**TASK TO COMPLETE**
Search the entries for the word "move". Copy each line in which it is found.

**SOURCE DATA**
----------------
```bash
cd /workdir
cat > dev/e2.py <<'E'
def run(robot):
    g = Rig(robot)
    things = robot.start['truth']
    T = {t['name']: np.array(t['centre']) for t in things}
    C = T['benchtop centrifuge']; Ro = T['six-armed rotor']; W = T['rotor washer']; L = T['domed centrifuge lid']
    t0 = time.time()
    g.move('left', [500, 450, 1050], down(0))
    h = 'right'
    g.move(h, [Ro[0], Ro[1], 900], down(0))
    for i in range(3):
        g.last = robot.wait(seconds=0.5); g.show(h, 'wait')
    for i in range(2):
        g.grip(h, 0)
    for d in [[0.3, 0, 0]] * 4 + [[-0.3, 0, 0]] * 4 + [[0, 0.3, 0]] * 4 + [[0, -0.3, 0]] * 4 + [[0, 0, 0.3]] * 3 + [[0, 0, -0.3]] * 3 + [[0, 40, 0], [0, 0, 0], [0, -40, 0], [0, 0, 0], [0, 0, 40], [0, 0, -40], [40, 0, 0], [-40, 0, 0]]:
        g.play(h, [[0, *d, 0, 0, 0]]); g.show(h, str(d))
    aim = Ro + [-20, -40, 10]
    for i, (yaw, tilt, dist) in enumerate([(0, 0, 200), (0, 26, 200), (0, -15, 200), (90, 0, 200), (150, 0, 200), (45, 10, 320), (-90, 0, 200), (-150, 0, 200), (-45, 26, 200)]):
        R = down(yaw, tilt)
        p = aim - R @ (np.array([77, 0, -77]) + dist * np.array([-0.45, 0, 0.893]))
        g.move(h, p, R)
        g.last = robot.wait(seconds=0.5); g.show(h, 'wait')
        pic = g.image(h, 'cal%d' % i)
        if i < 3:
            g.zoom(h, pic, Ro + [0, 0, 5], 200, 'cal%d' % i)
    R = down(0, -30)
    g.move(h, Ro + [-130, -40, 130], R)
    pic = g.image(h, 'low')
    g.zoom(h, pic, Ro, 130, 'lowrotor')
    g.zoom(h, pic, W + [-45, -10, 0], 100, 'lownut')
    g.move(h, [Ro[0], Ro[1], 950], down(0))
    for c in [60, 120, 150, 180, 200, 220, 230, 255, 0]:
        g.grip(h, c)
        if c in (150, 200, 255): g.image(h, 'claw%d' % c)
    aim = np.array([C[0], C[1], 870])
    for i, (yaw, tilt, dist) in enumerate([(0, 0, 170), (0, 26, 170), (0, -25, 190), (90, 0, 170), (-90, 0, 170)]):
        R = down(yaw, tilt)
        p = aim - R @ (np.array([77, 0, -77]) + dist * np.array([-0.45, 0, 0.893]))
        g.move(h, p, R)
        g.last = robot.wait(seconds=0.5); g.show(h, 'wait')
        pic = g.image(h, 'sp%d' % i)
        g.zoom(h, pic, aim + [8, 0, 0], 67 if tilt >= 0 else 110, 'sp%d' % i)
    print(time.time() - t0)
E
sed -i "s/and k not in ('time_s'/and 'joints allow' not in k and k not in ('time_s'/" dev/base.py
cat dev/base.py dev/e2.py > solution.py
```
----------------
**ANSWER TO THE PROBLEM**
    g.move('left', [500, 450, 1050], down(0))
    g.move(h, [Ro[0], Ro[1], 900], down(0))
        g.move(h, p, R)
    g.move(h, Ro + [-130, -40, 130], R)
    g.move(h, [Ro[0], Ro[1], 950], down(0))
        g.move(h, p, R)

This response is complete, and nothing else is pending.